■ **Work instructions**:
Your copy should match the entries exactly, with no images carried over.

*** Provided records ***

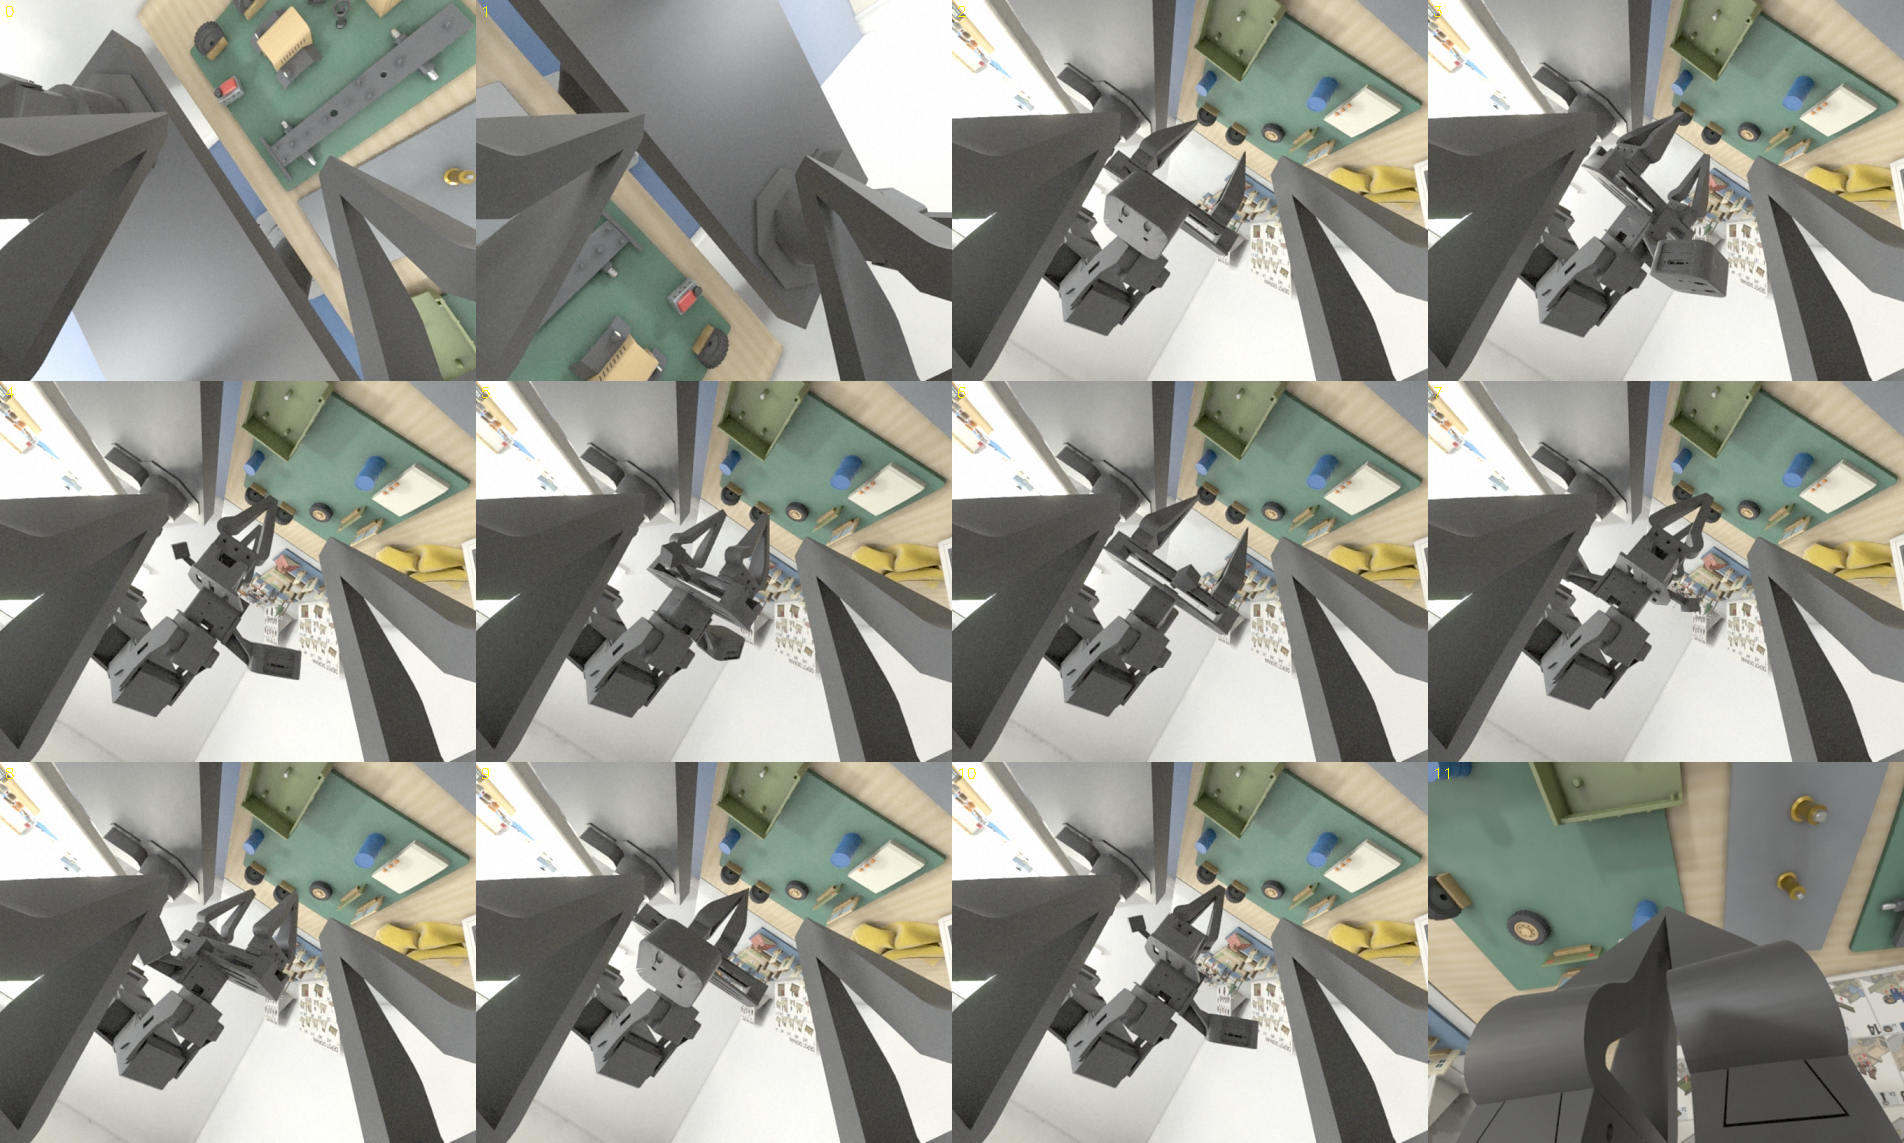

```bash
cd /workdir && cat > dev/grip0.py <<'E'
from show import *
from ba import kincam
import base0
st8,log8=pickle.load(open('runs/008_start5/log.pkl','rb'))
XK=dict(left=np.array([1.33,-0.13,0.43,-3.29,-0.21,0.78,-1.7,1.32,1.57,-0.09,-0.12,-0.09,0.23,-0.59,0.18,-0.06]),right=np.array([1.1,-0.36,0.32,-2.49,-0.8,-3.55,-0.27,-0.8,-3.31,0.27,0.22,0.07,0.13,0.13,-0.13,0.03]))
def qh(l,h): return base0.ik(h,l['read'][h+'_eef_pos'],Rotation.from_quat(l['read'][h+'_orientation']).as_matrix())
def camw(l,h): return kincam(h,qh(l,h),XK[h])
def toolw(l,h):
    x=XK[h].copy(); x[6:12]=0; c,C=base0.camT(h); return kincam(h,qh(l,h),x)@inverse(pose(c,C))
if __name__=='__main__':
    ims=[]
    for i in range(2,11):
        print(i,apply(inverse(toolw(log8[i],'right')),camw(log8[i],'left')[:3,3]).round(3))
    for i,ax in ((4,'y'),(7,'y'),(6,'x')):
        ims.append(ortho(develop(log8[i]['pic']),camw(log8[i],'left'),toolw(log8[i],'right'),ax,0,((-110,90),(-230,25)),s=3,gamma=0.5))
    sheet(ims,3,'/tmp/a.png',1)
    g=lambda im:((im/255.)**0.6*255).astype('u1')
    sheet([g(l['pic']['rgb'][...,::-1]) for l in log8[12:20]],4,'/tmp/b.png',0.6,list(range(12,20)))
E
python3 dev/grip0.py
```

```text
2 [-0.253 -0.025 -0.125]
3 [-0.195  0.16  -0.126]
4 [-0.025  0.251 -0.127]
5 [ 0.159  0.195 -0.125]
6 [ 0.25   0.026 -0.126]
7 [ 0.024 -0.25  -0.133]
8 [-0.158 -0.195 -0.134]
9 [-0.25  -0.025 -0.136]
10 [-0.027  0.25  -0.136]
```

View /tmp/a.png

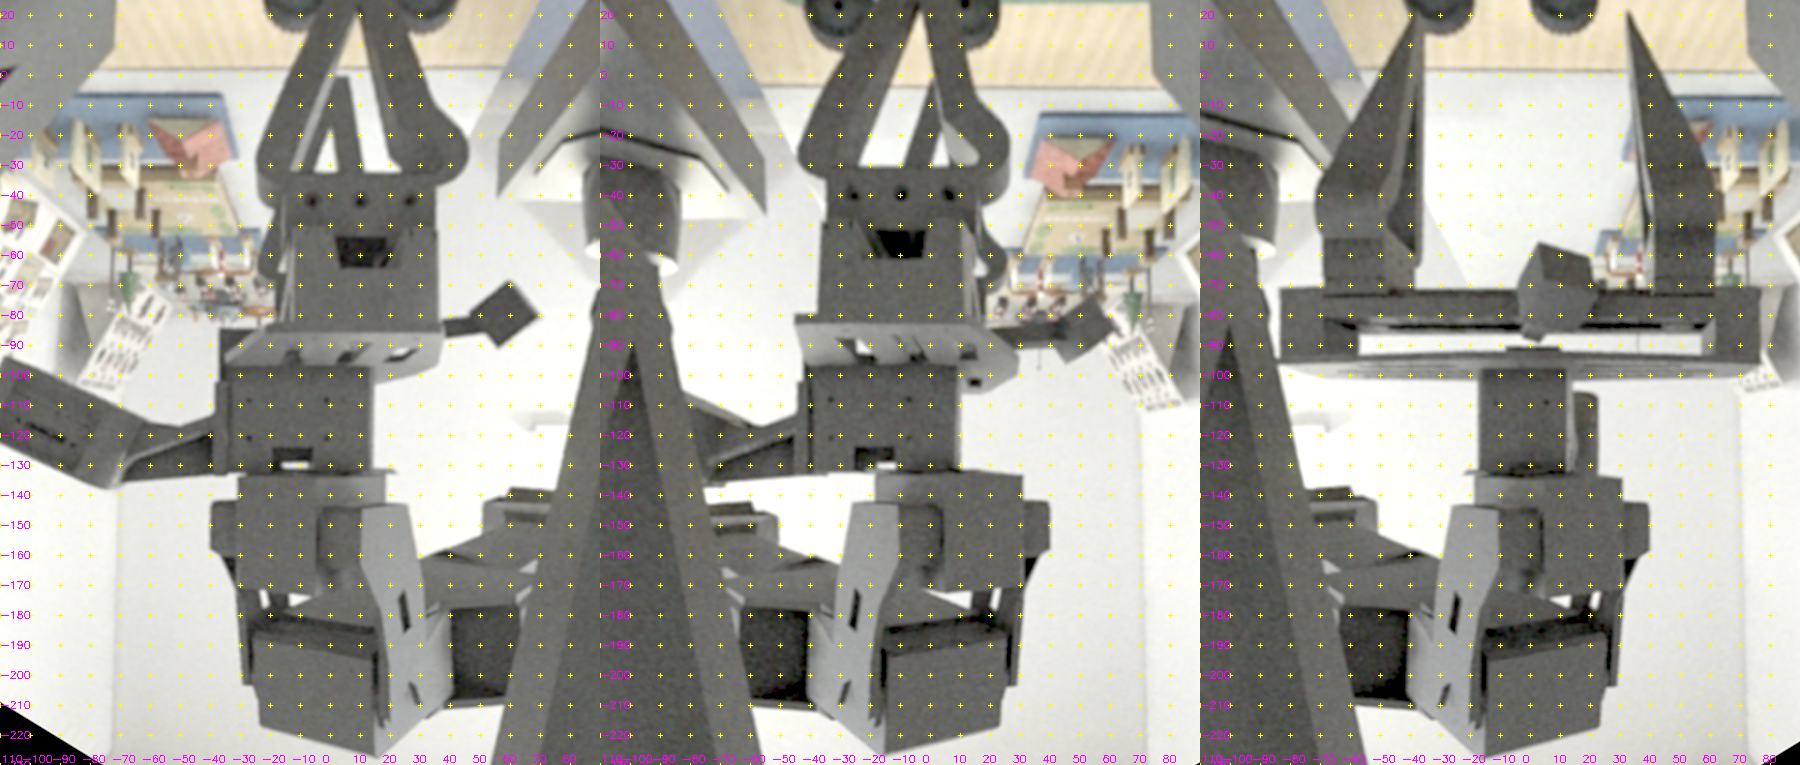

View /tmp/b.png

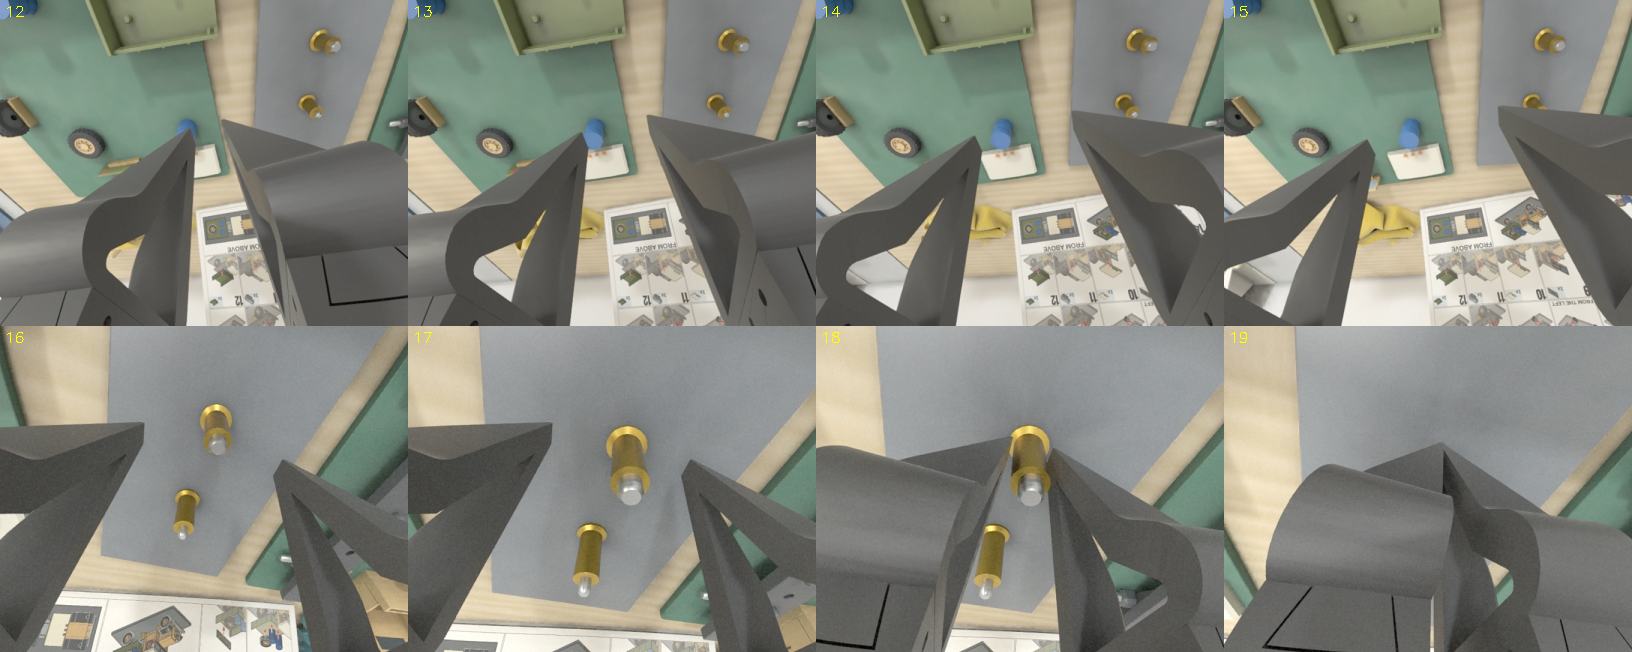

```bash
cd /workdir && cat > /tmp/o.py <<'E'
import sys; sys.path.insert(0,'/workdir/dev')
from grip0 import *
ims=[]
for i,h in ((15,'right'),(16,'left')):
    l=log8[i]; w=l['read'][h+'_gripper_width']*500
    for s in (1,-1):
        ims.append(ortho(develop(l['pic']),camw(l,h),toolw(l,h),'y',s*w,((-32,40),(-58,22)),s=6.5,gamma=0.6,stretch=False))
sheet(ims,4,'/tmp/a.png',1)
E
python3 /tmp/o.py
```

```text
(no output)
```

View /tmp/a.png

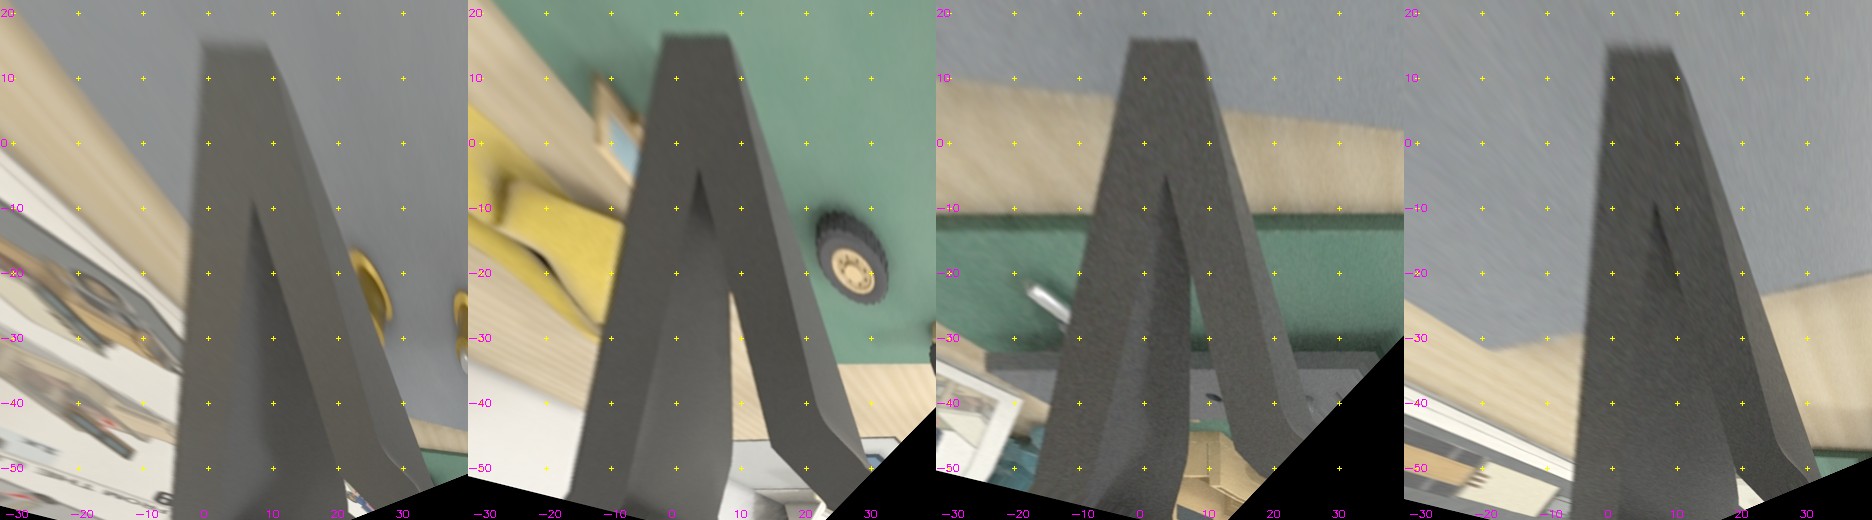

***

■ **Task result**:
```bash
cd /workdir && cat > dev/grip0.py <<'E'
from show import *
from ba import kincam
import base0
st8,log8=pickle.load(open('runs/008_start5/log.pkl','rb'))
XK=dict(left=np.array([1.33,-0.13,0.43,-3.29,-0.21,0.78,-1.7,1.32,1.57,-0.09,-0.12,-0.09,0.23,-0.59,0.18,-0.06]),right=np.array([1.1,-0.36,0.32,-2.49,-0.8,-3.55,-0.27,-0.8,-3.31,0.27,0.22,0.07,0.13,0.13,-0.13,0.03]))
def qh(l,h): return base0.ik(h,l['read'][h+'_eef_pos'],Rotation.from_quat(l['read'][h+'_orientation']).as_matrix())
def camw(l,h): return kincam(h,qh(l,h),XK[h])
def toolw(l,h):
    x=XK[h].copy(); x[6:12]=0; c,C=base0.camT(h); return kincam(h,qh(l,h),x)@inverse(pose(c,C))
if __name__=='__main__':
    ims=[]
    for i in range(2,11):
        print(i,apply(inverse(toolw(log8[i],'right')),camw(log8[i],'left')[:3,3]).round(3))
    for i,ax in ((4,'y'),(7,'y'),(6,'x')):
        ims.append(ortho(develop(log8[i]['pic']),camw(log8[i],'left'),toolw(log8[i],'right'),ax,0,((-110,90),(-230,25)),s=3,gamma=0.5))
    sheet(ims,3,'/tmp/a.png',1)
    g=lambda im:((im/255.)**0.6*255).astype('u1')
    sheet([g(l['pic']['rgb'][...,::-1]) for l in log8[12:20]],4,'/tmp/b.png',0.6,list(range(12,20)))
E
python3 dev/grip0.py
```

```text
2 [-0.253 -0.025 -0.125]
3 [-0.195  0.16  -0.126]
4 [-0.025  0.251 -0.127]
5 [ 0.159  0.195 -0.125]
6 [ 0.25   0.026 -0.126]
7 [ 0.024 -0.25  -0.133]
8 [-0.158 -0.195 -0.134]
9 [-0.25  -0.025 -0.136]
10 [-0.027  0.25  -0.136]
```

View /tmp/a.png


View /tmp/b.png


```bash
cd /workdir && cat > /tmp/o.py <<'E'
import sys; sys.path.insert(0,'/workdir/dev')
from grip0 import *
ims=[]
for i,h in ((15,'right'),(16,'left')):
    l=log8[i]; w=l['read'][h+'_gripper_width']*500
    for s in (1,-1):
        ims.append(ortho(develop(l['pic']),camw(l,h),toolw(l,h),'y',s*w,((-32,40),(-58,22)),s=6.5,gamma=0.6,stretch=False))
sheet(ims,4,'/tmp/a.png',1)
E
python3 /tmp/o.py
```

```text
(no output)
```

View /tmp/a.png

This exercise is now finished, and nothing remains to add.